Checking in: Tim Kinsella – Joan of Arc

 
Catch Joan of Arc, Air Waves, and Swimming at The Lightbulb Club in Fayetteville on Saturday, May 21.

If you saw Joan of Arc last November at the Dickson Theater you might have been baffled by their set list. Essentially, they played their new record Life Like, and one old song, “Let’s Wrestle.” I was baffled and a little perplexed, but not dismayed.

On that Fall tour, newest JOA member Victor Villarreal (Capn’ Jazz, Owls, Ghosts and Vodka) was improvising his guitar parts on a nightly basis to work out his contributions to the songs, and the album was recorded immediately after the tour by Steve Albini. Polyvinyl Records released Life Like on May 10.

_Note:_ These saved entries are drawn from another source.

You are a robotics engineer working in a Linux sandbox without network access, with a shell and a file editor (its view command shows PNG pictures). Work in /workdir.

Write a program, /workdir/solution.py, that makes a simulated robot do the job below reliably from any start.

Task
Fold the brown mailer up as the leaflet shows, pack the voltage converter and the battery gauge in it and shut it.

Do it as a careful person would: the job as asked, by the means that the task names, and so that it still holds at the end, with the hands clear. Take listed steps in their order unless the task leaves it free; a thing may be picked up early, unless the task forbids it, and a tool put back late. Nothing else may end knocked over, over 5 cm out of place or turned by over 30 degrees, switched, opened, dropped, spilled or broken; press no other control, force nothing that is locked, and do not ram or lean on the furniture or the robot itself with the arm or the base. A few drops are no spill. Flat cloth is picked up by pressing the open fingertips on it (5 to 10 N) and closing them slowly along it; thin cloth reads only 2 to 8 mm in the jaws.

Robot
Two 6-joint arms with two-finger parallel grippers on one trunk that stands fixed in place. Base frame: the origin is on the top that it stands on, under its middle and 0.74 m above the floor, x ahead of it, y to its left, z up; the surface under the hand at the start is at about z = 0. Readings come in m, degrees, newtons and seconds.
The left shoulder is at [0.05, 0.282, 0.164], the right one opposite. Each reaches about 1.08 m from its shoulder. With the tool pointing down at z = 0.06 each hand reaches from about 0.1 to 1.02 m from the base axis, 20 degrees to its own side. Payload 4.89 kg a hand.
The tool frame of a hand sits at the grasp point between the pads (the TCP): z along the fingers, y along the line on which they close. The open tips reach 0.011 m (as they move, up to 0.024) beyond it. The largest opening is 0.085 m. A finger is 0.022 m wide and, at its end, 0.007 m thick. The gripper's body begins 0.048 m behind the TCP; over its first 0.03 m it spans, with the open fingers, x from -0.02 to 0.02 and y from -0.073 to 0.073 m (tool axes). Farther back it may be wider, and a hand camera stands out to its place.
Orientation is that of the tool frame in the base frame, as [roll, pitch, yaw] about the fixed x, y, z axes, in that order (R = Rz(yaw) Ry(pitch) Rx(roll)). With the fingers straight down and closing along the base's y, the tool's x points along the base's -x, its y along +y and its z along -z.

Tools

Life Like‘s list of instruments is guitar, bass, and drums. A departure for a band who normally recruits dozens of guest musicians, and vocalists. Reminiscent of Sonic Youth, Polvo, or Lungfish, the record is as close to a straight-ahead rock album as JOA have ever written. The album opener “I Saw the Messed Binds of My Generation,” is a subtle, contorted build-up before it turns into oddball pop and segueways into “Love Life,” which is maybe the most accessible and weirdly driving song in the band’s 15-year catalogue. In the middle is the darker, “Like Minded,” strangely dancey “Howdy Pardoner,” slower anthemic “Night Life Style,” and the album closer, “After Life,” a mostly a cappella sing along.

Catch Joan of Arc, Air Waves, and Swimming at The Lightbulb Club in Fayetteville on Saturday, May 21.

I asked JOA singer/guitarist Tim Kinsella some questions and he had enough time to answer.

Life Like

Roger Barrett: How much of Life Like was written, or re-worked, on your last tour? Want to explain that process?
Tim Kinsella: The songs were all put together as a 3-piece band – Me, Theo and Bobby. We had this idea of this very strange and spare sounding group maybe like that sort of sparseness of Joy Division, but with more sort of complex geometry or architecture or whatever. So we had the tours booked, about six weeks total between the states and Europe and then planned on going straight into the studio after that, which we did about 36 hours after getting back from Europe. What changed is Victor asked to join the group and we all liked the idea, but didn’t have much time before we left for the shows. So we showed him all the songs loosely and he refined his parts as we went along, playing the new record every night. And each day we’d tweak things a little bit until maybe the last week or so of shows there wasn’t really anything left to tweak – or we were burned out.

RB: As someone who has embraced the studio as an instrument, why did you feel the need to simplify things for Life Like?
TK: Oh, it doesn’t feel like a simplification. I mean it doesn’t seem any more or less simple or complex, just different. And you know, our approach just sort of follows our hunches at the time of what would be an interesting way to work for a while.

RB: How has Victor joining JOA changed the songwriting, outlook, etc…?
TK: We haven’t really gotten into writing songs with him in on the process from the beginning of the songs yet. He certainly makes us sound like a rock band in a way we haven’t really sounded before.

RB: Will OWLS songs pop up in new set lists? How loose are your sets on tour?
TK: Sometimes we play a couple of those. Those are the old songs that Victor was a part of writing, so it’s a pretty natural trade – Bobby and Theo have to learn old parts instead of Victor being overwhelmed with having to do so. We know a lot of songs, but they are kind of bundled according to their guitar tunings. So sets change a bit, songs come and go for a few weeks or months at a time, but choosing to play a particular song usually means playing a little bundle of songs in the same or similar tunings, just for the sake of practicality.

Click below to hear Love Life, by Joan of Arc
[audio:http://www.polyvinylrecords.com/drop/JOA-Love_Life.mp3]

RB: What have you been listening to lately?
TK: I like the Mysterious Women’s choir of Bulgaria, The Akira soundtrack, The Swans, Terry Reid

RB:What was the last great movie you watched?
We just spent a couple months writing a score to Dreyer’s The Passion of Joan of Arc, so I watched that movie dozens of times and loved it more every time.

RB: Any fond or funny or horrible memories from Fayetteville, Arkansas? Feel free to just say no.
TK: Mmm, not really. But the way we travel, a different city every day and really very little free time anywhere kind of limits my experiences of anywhere. And I have a terrible, terrible memory. Every day Bobby is reminding me of something that happened some other time we were in that city. So I really would have very little funny or fond memories of London or New York or Rome either, so it’s nothing personal against Fayetteville. I think that band that we played with last time, that weird no-wavish trio was really great, but I don’t remember their name. (Perpetual Werewolf)

RB: I’ve never heard Air Waves, how are they?
TK: I haven’t heard them yet either, but I have high hopes. Bobby and our agent are both thrilled about them doing the tour with us and I’ve heard great things. I’ll know a lot more about them in a few weeks.